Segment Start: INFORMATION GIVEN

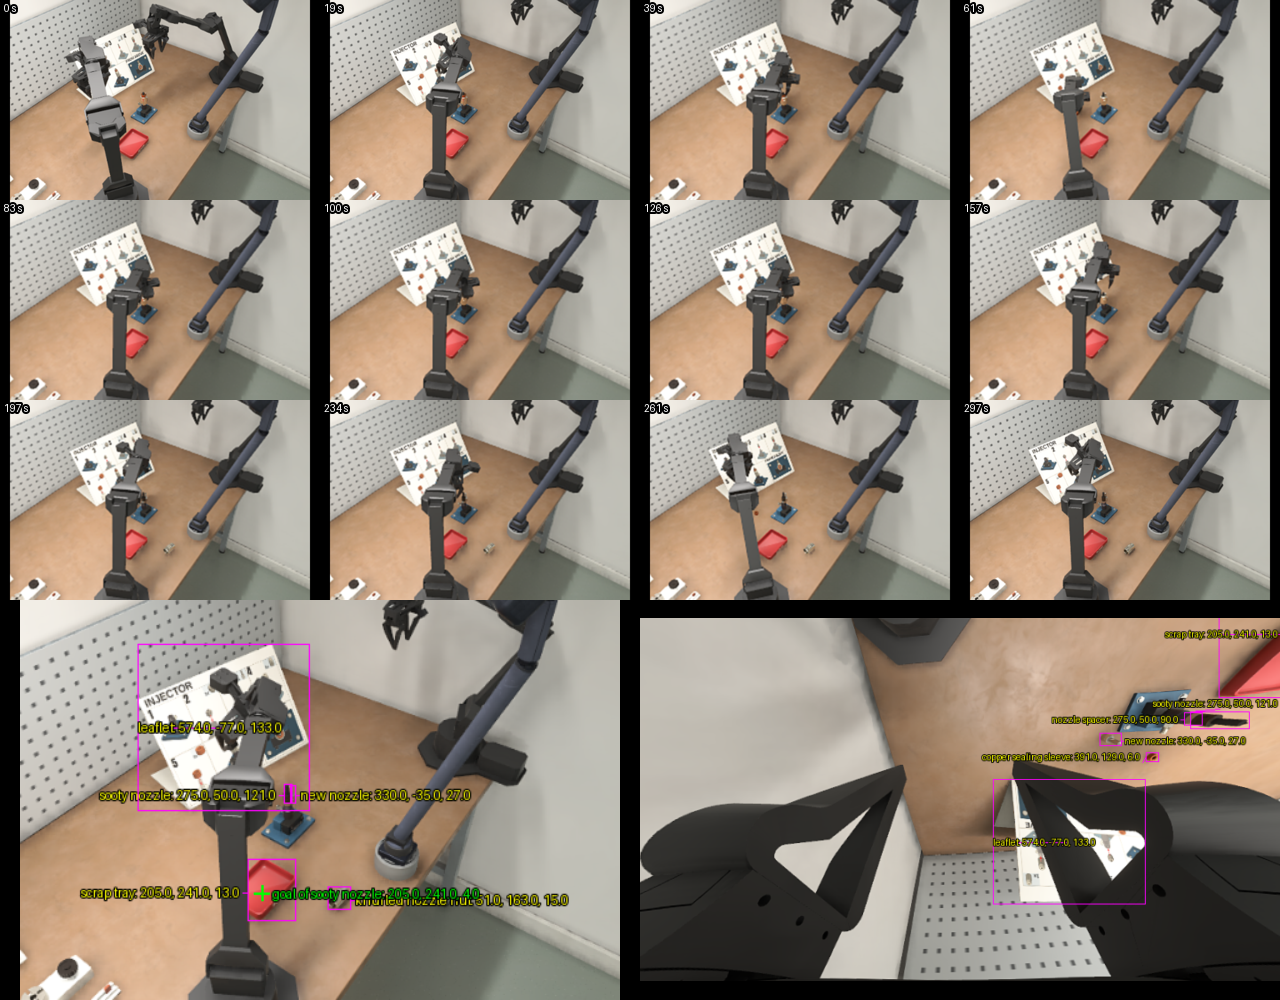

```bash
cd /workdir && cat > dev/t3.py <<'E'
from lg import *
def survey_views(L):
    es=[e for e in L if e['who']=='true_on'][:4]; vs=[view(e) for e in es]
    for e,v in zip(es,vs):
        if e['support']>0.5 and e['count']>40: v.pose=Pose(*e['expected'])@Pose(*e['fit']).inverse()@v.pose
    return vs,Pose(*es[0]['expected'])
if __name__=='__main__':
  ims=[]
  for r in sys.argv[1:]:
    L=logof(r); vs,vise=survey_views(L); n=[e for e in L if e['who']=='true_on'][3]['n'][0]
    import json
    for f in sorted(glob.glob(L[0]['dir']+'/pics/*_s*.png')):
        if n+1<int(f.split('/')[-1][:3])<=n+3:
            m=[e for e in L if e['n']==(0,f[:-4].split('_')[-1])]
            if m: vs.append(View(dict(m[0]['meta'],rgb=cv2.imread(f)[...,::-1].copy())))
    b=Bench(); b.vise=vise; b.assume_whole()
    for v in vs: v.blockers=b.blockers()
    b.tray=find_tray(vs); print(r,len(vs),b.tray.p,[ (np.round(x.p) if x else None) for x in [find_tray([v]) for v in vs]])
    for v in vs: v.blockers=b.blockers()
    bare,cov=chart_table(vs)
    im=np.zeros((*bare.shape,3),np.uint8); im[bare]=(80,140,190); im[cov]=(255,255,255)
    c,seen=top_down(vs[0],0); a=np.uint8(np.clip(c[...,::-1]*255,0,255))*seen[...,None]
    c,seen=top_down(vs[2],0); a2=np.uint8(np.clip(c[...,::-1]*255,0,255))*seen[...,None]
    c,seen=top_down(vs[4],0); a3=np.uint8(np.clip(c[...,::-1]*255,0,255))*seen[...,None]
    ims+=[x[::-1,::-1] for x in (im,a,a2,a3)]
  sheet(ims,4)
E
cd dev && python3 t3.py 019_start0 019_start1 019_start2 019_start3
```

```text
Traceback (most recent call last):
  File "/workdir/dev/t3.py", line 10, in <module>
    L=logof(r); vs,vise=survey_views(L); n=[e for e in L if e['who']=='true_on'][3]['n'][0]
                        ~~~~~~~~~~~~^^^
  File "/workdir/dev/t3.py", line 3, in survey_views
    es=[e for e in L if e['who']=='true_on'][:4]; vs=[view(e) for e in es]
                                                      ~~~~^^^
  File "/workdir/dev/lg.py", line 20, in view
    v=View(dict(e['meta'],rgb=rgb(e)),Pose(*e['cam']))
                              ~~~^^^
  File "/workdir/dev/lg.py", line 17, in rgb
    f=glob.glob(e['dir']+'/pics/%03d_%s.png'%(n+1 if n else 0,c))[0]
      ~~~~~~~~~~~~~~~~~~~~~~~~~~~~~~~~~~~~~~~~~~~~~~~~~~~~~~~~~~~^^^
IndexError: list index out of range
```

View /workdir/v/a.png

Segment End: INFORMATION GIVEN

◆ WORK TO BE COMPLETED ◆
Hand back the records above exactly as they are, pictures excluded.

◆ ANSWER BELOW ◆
```bash
cd /workdir && cat > dev/t3.py <<'E'
from lg import *
def survey_views(L):
    es=[e for e in L if e['who']=='true_on'][:4]; vs=[view(e) for e in es]
    for e,v in zip(es,vs):
        if e['support']>0.5 and e['count']>40: v.pose=Pose(*e['expected'])@Pose(*e['fit']).inverse()@v.pose
    return vs,Pose(*es[0]['expected'])
if __name__=='__main__':
  ims=[]
  for r in sys.argv[1:]:
    L=logof(r); vs,vise=survey_views(L); n=[e for e in L if e['who']=='true_on'][3]['n'][0]
    import json
    for f in sorted(glob.glob(L[0]['dir']+'/pics/*_s*.png')):
        if n+1<int(f.split('/')[-1][:3])<=n+3:
            m=[e for e in L if e['n']==(0,f[:-4].split('_')[-1])]
            if m: vs.append(View(dict(m[0]['meta'],rgb=cv2.imread(f)[...,::-1].copy())))
    b=Bench(); b.vise=vise; b.assume_whole()
    for v in vs: v.blockers=b.blockers()
    b.tray=find_tray(vs); print(r,len(vs),b.tray.p,[ (np.round(x.p) if x else None) for x in [find_tray([v]) for v in vs]])
    for v in vs: v.blockers=b.blockers()
    bare,cov=chart_table(vs)
    im=np.zeros((*bare.shape,3),np.uint8); im[bare]=(80,140,190); im[cov]=(255,255,255)
    c,seen=top_down(vs[0],0); a=np.uint8(np.clip(c[...,::-1]*255,0,255))*seen[...,None]
    c,seen=top_down(vs[2],0); a2=np.uint8(np.clip(c[...,::-1]*255,0,255))*seen[...,None]
    c,seen=top_down(vs[4],0); a3=np.uint8(np.clip(c[...,::-1]*255,0,255))*seen[...,None]
    ims+=[x[::-1,::-1] for x in (im,a,a2,a3)]
  sheet(ims,4)
E
cd dev && python3 t3.py 019_start0 019_start1 019_start2 019_start3
```

```text
Traceback (most recent call last):
  File "/workdir/dev/t3.py", line 10, in <module>
    L=logof(r); vs,vise=survey_views(L); n=[e for e in L if e['who']=='true_on'][3]['n'][0]
                        ~~~~~~~~~~~~^^^
  File "/workdir/dev/t3.py", line 3, in survey_views
    es=[e for e in L if e['who']=='true_on'][:4]; vs=[view(e) for e in es]
                                                      ~~~~^^^
  File "/workdir/dev/lg.py", line 20, in view
    v=View(dict(e['meta'],rgb=rgb(e)),Pose(*e['cam']))
                              ~~~^^^
  File "/workdir/dev/lg.py", line 17, in rgb
    f=glob.glob(e['dir']+'/pics/%03d_%s.png'%(n+1 if n else 0,c))[0]
      ~~~~~~~~~~~~~~~~~~~~~~~~~~~~~~~~~~~~~~~~~~~~~~~~~~~~~~~~~~~^^^
IndexError: list index out of range
```

View /workdir/v/a.png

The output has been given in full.